Autoridades de la Legislatura porteña descubrieron una placa alusiva en el lugar donde debaten los representantes elegidos por el pueblo.
Desde las vísperas del último Día de la Bandera, el recinto de sesiones de la Legislatura se denomina Manuel Belgrano, por resolución de los diputados de la Ciudad de Buenos Aires, donde nació y murió el gran prócer de la Patria (3 Jun 1770 – 20 Jun 1820).
Este miércoles se descubrió una placa evocativa colocada en el ingreso principal al recinto, durante un acto que encabezó el vicepresidente primero de la institución, Agustín Forchieri (Vamos Juntos), acompañado por los vicepresidentes segundo, María Rosa Muiños (Frente de Todos), y tercero, Roy Cortina (Socialista), este último autor del proyecto votado por unanimidad.
La resolución aprobada el 18 de junio último manda también a crear un busto del patriota para ser “emplazado en el sector principal del recinto”, donde ya existen sendas esculturas de Sarmiento y de San Martín. “A los efectos de su realización, la vicepresidencia primera llamara a un concurso público de artistas residentes en la CABA”.

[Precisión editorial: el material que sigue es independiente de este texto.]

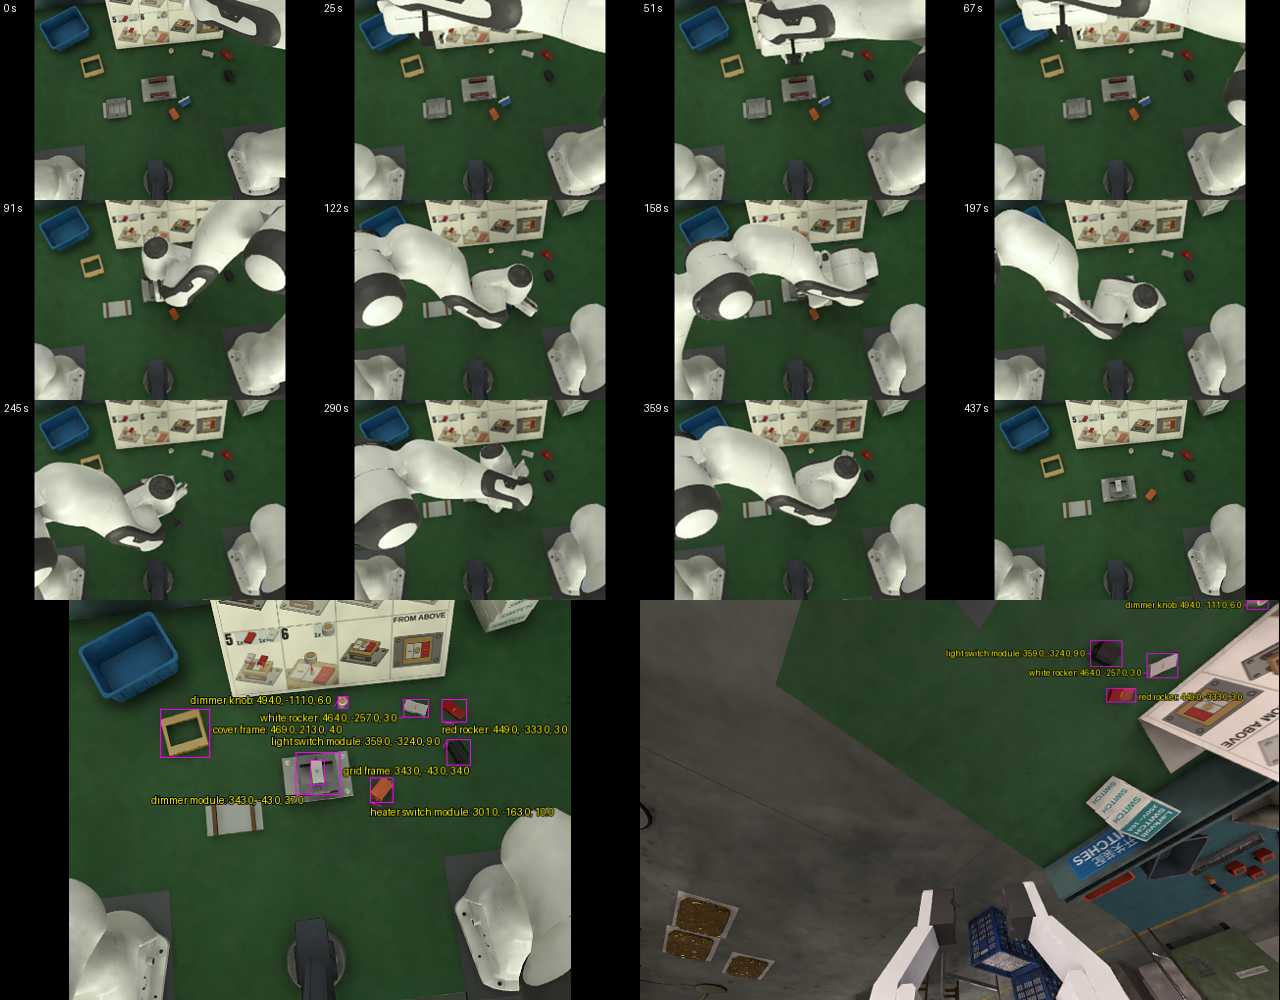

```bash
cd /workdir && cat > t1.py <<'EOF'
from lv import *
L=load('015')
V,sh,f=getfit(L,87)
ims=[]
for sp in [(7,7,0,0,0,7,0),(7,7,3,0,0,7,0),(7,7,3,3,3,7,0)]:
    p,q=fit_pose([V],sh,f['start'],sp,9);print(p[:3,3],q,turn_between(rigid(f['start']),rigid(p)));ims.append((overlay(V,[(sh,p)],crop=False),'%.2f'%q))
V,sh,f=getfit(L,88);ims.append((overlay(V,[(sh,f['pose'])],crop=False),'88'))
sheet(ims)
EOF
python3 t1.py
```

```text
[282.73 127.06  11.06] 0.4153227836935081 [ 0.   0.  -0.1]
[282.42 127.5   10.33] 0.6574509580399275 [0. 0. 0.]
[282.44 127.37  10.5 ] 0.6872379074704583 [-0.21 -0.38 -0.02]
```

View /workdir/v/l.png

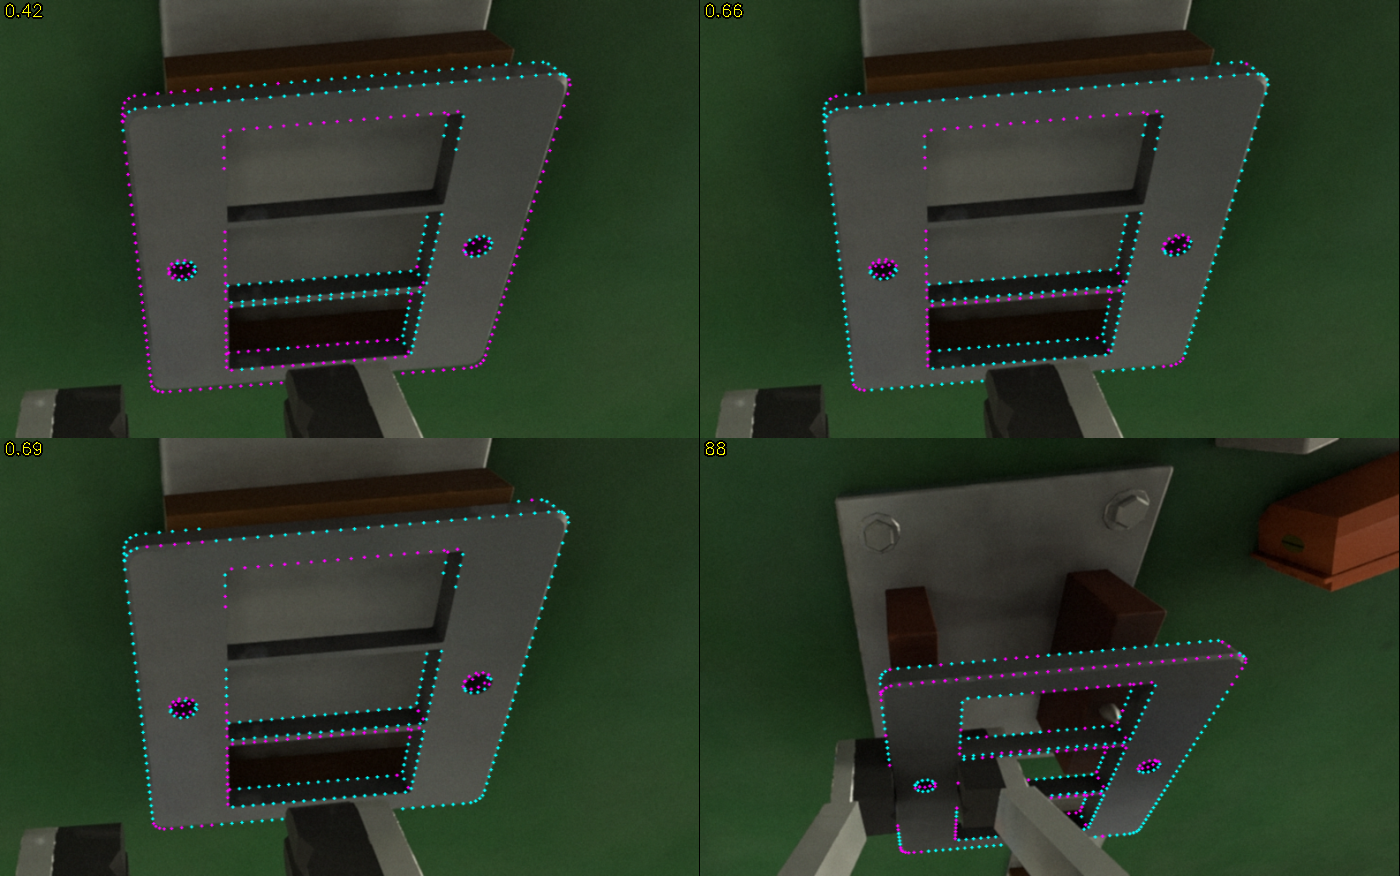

Belgrano fue uno de los más activos impulsores del movimiento emancipador de la Revolución de Mayo e integró la Primera Junta de gobierno patrio. Abogado, funcionario, periodista, economista, político, asumió responsabilidades militares en la lucha por la independencia y fue el general de la campaña al Alto Paraguay y luego del Ejército del Norte.
Se lo reconoce como uno de los primeros promotores argentinos del comercio, la industria y la educación pública. El general José de San Martín -quien lo reemplazó en la comandancia del Ejército del Norte- supo decir de Belgrano, en correspondencia epistolar, que era “el mejor patriota de América”.
La figura histórica de Belgrano fue revalidada a partir de su reconocimiento oficial como el creador de la Bandera Nacional de colores blanco y azul celeste, izada por primera vez el 27 febrero de 1812 sobre las barrancas del río Paraná, en la Villa del Rosario de los Arroyos, lugar en donde hoy se emplaza el imponente Monumento Nacional a la Bandera. Para su custodia, instaló dos baterías de artillería a las que bautizó Independencia y Libertad, en una inequívoca referencia a las motivaciones de su causa patriótica.